Pertengkaran tak dapat dihindari lagi. Dengan penuh amarah, Wilan menampar Gino tepat di pipi kirinya. Sangat keras.
"Papa..."
Teriakan Gita menurunkan tangan Wilan yang masih terangkat sejajar dengan wajah Gino. Sementara Gino memilih langsung pergi ke kamarnya, setelah menerima tamparan itu. Meninggalkan amarah yang masih memuncak dalam diri Wilan.
"Apa yang udah Papa lakukan?" Gita membawa Papanya untuk duduk.
"Dia harus berubah. Mau sampai kapan dia seperti itu?"
"Pa, Gita tau maksud Papa itu baik. Tapi nggak dengan cara kayak gini, Pa. Aku dan Mas Rio juga udah coba untuk bicara. Tapi Gino itu perlu waktu. Biarkan dia berpikir dulu."
"Iya Pa. Papa tenang dulu. Jangan terlalu memberi tekanan. Karena semakin Gino merasa tertekan, dia akan semakin berontak. Gino nggak suka ditekan Pa," Rio menimpali.
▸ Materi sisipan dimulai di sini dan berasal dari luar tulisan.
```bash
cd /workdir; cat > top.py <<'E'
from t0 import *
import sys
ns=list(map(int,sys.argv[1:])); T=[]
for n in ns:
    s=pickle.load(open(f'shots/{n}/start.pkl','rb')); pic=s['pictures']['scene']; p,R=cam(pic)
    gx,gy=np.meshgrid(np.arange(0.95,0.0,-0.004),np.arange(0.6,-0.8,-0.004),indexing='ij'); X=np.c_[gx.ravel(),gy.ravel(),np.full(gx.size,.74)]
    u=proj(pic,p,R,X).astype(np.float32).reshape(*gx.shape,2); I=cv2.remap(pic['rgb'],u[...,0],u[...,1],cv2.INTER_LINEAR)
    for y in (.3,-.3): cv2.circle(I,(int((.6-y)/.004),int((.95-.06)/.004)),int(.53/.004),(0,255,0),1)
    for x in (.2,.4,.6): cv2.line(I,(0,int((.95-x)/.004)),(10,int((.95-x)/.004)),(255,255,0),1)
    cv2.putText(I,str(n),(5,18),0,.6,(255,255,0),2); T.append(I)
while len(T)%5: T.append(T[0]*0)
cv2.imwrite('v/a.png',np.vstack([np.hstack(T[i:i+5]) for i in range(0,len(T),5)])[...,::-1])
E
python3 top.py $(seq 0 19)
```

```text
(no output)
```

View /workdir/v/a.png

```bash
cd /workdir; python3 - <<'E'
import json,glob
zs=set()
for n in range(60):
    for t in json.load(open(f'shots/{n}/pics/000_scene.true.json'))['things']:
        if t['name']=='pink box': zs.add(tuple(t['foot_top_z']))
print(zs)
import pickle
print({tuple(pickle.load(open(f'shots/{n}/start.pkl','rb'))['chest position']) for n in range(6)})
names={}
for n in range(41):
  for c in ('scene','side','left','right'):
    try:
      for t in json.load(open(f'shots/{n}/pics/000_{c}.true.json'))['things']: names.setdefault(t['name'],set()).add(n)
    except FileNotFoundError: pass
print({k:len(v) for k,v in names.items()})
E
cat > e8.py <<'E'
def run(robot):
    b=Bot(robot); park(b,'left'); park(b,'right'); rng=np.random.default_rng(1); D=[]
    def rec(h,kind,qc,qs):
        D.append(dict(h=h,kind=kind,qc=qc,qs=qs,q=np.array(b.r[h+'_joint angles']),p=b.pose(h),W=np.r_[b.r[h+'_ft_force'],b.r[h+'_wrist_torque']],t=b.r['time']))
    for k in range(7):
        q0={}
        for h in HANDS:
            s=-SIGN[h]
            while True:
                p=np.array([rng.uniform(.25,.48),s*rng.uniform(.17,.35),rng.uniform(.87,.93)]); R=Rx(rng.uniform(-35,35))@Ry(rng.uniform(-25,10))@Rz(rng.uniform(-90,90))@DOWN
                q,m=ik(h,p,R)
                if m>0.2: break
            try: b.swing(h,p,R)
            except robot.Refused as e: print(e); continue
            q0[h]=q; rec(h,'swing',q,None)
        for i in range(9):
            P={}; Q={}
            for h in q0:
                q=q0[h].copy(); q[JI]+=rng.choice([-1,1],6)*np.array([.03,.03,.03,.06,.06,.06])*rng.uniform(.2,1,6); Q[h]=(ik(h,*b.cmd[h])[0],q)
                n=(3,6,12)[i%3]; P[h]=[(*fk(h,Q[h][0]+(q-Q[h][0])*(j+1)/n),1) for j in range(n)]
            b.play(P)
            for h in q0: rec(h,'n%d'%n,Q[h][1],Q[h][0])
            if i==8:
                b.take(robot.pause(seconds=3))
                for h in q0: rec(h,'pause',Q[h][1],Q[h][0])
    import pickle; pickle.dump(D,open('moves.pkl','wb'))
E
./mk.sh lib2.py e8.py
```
Begitulah Dean Gino Abiyaksa atau orang-orang biasa memanggilnya Gino, ketika bersama dengan Papanya. Selalu bertengkar. Gino orangnya tidak banyak bicara tapi emosional. Kesabarannya setipis tisu. Dan Wilan juga keras kepala.
Sementara itu di Sofa, seorang perempuan diam-diam tersenyum licik melihat pertengkaran antara Ayah dan Anak. Bahkan dia terkesan tidak peduli atas apa yang baru saja dilihatnya.
Rumah yang indah memang tidak menjamin berisi cerita yang indah pula.